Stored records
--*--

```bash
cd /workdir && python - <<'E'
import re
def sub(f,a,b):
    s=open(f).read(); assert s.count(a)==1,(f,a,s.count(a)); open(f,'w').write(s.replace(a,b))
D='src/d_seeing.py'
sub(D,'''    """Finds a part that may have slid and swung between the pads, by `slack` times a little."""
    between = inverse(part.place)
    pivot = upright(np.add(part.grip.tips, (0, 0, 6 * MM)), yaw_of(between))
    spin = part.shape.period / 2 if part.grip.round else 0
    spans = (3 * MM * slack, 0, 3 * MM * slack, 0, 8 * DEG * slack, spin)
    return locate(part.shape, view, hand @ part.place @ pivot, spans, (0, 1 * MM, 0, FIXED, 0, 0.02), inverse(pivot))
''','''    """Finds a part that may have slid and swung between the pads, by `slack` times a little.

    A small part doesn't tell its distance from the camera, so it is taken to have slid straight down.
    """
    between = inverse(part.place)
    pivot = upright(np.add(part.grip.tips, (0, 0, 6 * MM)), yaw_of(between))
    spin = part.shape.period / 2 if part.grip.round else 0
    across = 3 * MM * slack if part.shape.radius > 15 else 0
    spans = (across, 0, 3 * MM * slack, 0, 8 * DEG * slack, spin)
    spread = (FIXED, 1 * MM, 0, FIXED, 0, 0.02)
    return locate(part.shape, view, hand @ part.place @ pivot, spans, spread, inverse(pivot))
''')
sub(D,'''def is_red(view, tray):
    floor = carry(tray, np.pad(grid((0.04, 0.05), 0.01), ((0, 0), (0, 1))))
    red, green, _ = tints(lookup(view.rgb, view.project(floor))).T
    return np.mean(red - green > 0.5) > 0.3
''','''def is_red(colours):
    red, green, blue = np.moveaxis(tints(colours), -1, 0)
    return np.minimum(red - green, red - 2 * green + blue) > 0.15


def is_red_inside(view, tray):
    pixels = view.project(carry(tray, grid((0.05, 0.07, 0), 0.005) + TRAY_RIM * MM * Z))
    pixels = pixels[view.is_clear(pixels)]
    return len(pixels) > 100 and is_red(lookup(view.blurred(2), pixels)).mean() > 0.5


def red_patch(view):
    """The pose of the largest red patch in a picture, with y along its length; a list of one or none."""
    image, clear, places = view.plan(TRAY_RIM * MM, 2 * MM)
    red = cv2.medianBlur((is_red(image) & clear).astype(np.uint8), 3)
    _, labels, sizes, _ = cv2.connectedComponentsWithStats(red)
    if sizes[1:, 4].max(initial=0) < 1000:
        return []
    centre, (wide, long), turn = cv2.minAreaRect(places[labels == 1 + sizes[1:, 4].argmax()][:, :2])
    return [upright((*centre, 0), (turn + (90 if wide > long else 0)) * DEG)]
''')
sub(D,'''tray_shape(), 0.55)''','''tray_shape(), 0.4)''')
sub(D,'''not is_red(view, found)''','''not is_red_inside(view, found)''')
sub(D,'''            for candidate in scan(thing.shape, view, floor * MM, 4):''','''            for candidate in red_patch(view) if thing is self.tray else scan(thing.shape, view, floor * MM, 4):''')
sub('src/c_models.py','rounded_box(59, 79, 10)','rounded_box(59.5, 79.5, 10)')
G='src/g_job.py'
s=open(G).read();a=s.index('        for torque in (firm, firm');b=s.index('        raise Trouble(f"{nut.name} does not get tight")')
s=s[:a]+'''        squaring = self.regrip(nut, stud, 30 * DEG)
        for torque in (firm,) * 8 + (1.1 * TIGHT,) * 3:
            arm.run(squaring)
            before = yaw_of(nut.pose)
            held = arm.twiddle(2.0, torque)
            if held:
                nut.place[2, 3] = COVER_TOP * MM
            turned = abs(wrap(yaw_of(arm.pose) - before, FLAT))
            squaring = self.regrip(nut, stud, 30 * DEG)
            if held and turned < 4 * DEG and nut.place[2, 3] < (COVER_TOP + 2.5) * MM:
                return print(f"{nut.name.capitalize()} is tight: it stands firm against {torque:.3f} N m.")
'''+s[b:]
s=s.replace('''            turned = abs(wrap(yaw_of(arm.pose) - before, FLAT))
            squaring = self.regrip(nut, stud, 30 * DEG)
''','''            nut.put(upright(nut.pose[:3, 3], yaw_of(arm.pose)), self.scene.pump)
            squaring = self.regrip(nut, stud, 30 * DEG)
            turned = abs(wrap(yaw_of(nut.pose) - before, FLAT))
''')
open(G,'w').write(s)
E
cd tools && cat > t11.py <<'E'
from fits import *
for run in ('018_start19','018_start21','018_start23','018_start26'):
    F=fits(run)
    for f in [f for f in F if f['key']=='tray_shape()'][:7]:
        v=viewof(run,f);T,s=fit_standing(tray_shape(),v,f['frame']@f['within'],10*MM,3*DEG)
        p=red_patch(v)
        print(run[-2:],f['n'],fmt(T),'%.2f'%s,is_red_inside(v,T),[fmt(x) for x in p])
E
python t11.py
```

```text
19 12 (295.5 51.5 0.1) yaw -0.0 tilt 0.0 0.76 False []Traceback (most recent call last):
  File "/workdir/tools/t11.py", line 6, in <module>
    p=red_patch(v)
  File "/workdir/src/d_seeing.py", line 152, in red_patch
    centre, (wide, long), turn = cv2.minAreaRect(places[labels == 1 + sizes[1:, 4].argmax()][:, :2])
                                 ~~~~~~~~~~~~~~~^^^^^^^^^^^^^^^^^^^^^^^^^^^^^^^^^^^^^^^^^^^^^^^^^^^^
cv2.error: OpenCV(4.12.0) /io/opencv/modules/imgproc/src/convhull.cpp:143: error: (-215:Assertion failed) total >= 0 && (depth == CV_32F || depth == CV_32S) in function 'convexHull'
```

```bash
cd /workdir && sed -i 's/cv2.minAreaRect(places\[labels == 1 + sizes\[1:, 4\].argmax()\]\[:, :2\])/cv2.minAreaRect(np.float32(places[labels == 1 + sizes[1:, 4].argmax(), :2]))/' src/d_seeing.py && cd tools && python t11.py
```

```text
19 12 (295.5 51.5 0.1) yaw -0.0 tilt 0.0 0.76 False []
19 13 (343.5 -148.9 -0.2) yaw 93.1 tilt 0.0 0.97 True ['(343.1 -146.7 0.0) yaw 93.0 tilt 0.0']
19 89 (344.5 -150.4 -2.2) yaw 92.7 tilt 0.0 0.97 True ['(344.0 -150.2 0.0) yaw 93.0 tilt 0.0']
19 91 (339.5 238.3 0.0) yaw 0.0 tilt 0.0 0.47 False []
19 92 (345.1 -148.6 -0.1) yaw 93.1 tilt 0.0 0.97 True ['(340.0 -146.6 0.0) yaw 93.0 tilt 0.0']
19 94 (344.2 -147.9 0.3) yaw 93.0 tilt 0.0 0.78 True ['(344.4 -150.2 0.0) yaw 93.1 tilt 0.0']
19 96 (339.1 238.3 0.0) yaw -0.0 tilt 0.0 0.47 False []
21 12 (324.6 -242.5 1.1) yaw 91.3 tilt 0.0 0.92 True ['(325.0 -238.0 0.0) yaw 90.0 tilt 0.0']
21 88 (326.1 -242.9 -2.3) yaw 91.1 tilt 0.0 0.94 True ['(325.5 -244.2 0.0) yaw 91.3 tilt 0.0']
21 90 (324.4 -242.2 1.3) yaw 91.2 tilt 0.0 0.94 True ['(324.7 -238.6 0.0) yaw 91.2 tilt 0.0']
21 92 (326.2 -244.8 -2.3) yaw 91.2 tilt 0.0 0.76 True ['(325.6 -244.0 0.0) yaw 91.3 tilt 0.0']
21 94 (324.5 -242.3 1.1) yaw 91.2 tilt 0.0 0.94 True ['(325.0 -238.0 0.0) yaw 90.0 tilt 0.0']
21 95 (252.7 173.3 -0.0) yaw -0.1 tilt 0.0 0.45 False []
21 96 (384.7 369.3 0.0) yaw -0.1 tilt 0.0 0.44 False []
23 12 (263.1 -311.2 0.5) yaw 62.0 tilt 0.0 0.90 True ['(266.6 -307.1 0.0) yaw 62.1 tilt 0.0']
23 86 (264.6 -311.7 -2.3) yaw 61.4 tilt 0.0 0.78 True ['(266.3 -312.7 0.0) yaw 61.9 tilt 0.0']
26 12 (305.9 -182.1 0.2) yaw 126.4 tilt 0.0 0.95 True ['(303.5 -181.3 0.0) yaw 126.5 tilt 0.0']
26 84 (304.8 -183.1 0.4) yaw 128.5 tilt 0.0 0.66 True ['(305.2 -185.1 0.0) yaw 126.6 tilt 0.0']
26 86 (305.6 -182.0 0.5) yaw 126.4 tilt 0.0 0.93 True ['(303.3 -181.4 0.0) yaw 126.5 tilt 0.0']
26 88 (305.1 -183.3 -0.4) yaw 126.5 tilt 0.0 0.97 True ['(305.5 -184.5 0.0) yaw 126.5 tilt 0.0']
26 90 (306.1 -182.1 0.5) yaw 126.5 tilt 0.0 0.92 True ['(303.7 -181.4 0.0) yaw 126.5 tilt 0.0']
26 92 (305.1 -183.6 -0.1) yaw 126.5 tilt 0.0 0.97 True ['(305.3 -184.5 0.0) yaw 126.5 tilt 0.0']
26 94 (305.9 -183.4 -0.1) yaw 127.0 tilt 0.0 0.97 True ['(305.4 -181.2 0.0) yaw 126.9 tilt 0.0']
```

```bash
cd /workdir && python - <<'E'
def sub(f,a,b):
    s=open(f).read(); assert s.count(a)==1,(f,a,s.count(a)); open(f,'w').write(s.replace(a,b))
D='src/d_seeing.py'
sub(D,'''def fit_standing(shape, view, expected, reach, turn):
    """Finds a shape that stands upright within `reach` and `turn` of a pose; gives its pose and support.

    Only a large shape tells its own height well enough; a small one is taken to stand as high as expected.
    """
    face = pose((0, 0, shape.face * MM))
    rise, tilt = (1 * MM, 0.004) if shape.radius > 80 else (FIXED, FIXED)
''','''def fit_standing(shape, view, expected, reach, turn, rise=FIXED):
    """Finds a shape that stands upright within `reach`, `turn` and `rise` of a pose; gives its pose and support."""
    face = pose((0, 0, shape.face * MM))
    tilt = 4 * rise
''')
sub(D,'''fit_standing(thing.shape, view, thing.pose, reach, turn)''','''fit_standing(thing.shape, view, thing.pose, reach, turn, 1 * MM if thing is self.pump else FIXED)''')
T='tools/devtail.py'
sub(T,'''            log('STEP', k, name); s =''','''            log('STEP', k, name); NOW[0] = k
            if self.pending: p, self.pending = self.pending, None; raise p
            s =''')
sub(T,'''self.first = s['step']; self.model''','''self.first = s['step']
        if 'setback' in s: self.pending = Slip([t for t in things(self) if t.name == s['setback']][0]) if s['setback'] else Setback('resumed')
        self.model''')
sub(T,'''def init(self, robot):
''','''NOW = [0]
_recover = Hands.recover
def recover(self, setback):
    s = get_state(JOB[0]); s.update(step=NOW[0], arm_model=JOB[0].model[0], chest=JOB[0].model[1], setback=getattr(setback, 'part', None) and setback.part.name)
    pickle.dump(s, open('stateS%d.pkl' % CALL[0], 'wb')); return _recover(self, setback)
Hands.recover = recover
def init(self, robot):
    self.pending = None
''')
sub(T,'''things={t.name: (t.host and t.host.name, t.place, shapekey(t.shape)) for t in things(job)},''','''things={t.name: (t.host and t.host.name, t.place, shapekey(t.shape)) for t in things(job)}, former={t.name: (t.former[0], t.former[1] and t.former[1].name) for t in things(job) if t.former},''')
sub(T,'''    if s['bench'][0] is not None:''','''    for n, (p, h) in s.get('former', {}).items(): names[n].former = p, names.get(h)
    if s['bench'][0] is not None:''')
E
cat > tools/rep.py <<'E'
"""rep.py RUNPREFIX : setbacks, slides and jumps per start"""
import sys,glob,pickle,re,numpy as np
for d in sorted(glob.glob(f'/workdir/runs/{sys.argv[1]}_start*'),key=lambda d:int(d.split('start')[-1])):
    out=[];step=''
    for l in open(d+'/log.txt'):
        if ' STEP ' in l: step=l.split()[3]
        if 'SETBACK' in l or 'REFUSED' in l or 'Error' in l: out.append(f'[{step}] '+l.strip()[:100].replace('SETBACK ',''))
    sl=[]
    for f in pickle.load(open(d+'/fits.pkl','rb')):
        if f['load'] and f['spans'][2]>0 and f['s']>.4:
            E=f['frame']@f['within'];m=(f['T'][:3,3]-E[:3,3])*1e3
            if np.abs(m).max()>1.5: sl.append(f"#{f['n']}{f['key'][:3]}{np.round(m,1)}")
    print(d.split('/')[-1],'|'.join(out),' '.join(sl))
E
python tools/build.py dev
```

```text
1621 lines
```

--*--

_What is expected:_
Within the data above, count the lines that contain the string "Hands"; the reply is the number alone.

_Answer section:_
2